(The Center Square) – Traveling through Indiana this Fourth of July holiday will cost less compared to last year’s record prices. However, there are significant differences in the average price of regular unleaded from one end of the state to another.
According to AAA, drivers in Indiana were paying an average of $3.348 a gallon on Monday. That’s down from $3.458 from the week before.
This time last year, it cost, on average, $4.893 a gallon in Indiana. The drop in price means it will cost nearly $25 less ($78.288 to $53.568) to fill up a 16-gallon tank in Indiana.
Despite the significant drop from last year, drivers nationally are still paying more to fill up than they did in recent years, even before the pandemic. The national average on Monday was $3.535. For the week ending July 1, 2019, the average retail price for gas was $2.713, according to the U.S. Energy Information Administration.
“The previous [national] record average high price for gas on July 4th [before last year] was $4.10 in 2008, while the low was $1.39 in 2001,” AAA spokesperson Andrew Gross said in a statement. “Yet despite currently elevated prices, drivers are not cutting back on travel this summer.”
AAA expects more than 50 million people to travel for the holiday, with more than 86% of those travelers forecasted to do so by car. Indiana, where the state motto is “Crossroads of America,” is often a pass-through state for upper midwesterners traveling south or southerners heading north for the Great Lakes.
While Indiana’s state average price is nearly 19 cents cheaper than the national average, drivers along the Interstate 65 corridor will see a lot of fluctuation based on location.

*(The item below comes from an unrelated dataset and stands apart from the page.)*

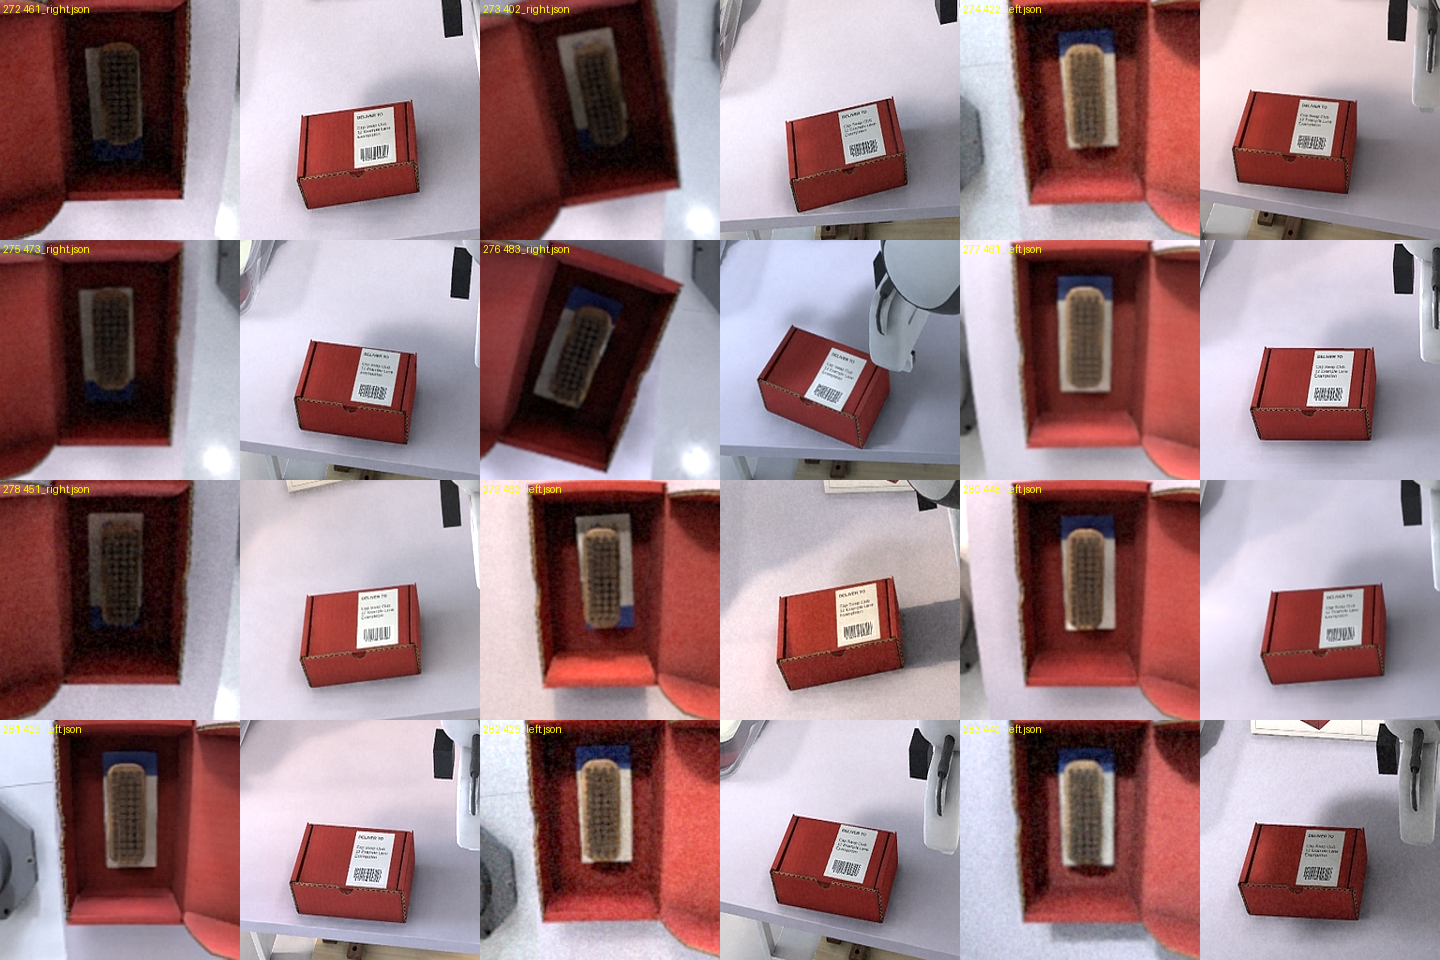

Scott County, a Southern Indiana county just 30 miles north of Louisville, has the state’s second-lowest average price at $3.098 per gallon. That’s 12% lower than the average price of $3.519 found in Clark County, Scott County’s southern neighbor.
At the other end of the state and I-65, Lake County has the highest prices, with an average of $3.733 per gallon.
Indiana finds itself in the middle among its neighboring states price-wise. Kentucky drivers are paying $3.254 per gallon, and Ohioans have an average price of $3.291.
The gas price is nearly 20 cents per gallon more expensive in Michigan ($3.534) than in Indiana and nearly 55 cents more in Illinois ($3.897).